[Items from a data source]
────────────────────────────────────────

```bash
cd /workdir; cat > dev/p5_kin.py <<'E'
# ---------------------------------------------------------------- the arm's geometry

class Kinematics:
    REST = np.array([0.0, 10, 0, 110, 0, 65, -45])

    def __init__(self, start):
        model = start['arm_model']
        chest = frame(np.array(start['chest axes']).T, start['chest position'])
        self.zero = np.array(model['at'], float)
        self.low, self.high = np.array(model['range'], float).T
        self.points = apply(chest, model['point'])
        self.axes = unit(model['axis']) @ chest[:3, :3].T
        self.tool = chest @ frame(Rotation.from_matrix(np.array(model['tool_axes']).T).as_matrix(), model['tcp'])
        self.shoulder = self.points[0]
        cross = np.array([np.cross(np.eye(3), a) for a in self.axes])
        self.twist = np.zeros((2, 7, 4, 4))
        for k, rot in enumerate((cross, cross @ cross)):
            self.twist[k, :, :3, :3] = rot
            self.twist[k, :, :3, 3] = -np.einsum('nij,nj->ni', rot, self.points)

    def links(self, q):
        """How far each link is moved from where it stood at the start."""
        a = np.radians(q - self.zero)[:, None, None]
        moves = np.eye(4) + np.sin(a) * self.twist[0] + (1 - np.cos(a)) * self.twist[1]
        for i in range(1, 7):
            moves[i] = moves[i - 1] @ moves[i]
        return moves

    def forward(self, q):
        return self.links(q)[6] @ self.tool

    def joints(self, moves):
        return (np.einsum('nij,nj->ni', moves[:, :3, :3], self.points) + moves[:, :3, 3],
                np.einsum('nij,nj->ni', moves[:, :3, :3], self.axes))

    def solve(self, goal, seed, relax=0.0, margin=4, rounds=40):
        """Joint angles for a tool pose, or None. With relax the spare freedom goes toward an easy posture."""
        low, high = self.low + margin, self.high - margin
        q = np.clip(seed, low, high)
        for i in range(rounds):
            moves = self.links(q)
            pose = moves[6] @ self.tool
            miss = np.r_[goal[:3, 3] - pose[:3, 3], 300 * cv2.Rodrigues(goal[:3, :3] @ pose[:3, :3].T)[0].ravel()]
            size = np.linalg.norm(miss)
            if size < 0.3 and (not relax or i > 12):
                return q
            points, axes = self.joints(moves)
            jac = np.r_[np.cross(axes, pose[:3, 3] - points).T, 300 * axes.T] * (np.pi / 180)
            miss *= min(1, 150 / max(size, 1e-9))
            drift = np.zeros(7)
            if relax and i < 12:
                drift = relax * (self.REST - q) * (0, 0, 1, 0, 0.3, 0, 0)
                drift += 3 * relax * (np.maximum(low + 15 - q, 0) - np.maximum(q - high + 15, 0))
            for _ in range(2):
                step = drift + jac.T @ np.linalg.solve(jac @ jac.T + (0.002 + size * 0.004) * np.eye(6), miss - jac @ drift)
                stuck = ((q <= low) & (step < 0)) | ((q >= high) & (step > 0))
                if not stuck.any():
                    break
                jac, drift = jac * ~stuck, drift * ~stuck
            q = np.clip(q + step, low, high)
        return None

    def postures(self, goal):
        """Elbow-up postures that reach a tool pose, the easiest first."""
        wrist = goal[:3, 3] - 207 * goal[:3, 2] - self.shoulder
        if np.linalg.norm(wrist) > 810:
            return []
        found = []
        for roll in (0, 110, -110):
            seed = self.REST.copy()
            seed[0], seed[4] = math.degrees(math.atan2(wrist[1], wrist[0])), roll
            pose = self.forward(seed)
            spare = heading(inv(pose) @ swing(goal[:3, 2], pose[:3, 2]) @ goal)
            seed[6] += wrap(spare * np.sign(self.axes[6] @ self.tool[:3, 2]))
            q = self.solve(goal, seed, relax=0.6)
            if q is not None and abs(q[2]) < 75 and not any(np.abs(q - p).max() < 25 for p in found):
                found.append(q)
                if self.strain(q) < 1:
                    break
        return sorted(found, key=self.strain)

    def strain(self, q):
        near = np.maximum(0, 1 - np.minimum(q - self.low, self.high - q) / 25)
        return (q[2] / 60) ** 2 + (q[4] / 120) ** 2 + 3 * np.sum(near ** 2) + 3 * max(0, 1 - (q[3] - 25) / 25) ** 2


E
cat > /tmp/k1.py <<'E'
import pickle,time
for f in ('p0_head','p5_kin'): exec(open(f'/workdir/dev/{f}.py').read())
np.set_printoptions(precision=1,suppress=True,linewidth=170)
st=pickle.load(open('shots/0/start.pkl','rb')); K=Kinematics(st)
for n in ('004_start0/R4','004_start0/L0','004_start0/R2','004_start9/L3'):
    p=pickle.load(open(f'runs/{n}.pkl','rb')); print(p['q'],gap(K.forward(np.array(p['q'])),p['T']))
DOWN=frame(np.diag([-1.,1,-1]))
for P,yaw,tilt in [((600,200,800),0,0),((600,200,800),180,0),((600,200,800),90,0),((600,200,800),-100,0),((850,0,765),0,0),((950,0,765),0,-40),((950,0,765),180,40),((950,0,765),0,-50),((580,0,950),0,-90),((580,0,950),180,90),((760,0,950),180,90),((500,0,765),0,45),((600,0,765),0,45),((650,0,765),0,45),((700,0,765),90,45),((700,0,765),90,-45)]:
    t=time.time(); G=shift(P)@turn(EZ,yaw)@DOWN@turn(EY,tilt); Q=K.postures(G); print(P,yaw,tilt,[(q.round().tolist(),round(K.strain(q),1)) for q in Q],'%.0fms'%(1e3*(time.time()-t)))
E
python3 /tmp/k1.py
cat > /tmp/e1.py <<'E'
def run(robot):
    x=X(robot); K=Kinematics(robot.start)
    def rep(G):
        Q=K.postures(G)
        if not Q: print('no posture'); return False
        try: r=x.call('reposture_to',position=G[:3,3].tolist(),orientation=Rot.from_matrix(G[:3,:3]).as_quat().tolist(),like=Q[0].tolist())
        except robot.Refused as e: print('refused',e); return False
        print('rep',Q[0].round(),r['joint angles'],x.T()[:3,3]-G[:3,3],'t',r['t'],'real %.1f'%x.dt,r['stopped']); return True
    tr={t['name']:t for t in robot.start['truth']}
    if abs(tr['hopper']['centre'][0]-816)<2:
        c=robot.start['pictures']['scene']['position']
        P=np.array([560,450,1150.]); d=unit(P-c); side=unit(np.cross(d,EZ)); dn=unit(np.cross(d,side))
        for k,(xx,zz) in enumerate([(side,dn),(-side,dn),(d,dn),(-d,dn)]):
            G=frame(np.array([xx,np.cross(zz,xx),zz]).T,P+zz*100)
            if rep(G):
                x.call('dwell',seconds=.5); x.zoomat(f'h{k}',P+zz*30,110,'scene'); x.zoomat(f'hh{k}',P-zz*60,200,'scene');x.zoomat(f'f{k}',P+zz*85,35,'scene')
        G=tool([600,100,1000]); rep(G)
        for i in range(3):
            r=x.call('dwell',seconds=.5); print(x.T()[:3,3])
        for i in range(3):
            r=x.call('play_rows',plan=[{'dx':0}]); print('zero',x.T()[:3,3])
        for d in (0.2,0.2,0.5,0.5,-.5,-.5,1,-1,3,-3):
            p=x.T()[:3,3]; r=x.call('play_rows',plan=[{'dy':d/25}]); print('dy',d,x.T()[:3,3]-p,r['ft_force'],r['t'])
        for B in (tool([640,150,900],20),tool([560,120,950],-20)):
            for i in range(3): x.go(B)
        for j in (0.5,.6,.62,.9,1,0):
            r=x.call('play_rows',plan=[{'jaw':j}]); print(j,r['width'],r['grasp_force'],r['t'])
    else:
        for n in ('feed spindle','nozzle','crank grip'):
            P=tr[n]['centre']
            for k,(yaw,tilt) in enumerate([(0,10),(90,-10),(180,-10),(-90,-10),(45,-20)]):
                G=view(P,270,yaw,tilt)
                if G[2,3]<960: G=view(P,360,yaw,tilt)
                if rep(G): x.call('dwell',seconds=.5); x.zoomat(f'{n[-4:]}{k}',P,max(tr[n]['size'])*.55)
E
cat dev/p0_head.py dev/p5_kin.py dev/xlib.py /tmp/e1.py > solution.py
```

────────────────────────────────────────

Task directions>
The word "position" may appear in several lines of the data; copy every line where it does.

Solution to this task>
        chest = frame(np.array(start['chest axes']).T, start['chest position'])
        try: r=x.call('reposture_to',position=G[:3,3].tolist(),orientation=Rot.from_matrix(G[:3,:3]).as_quat().tolist(),like=Q[0].tolist())
        c=robot.start['pictures']['scene']['position']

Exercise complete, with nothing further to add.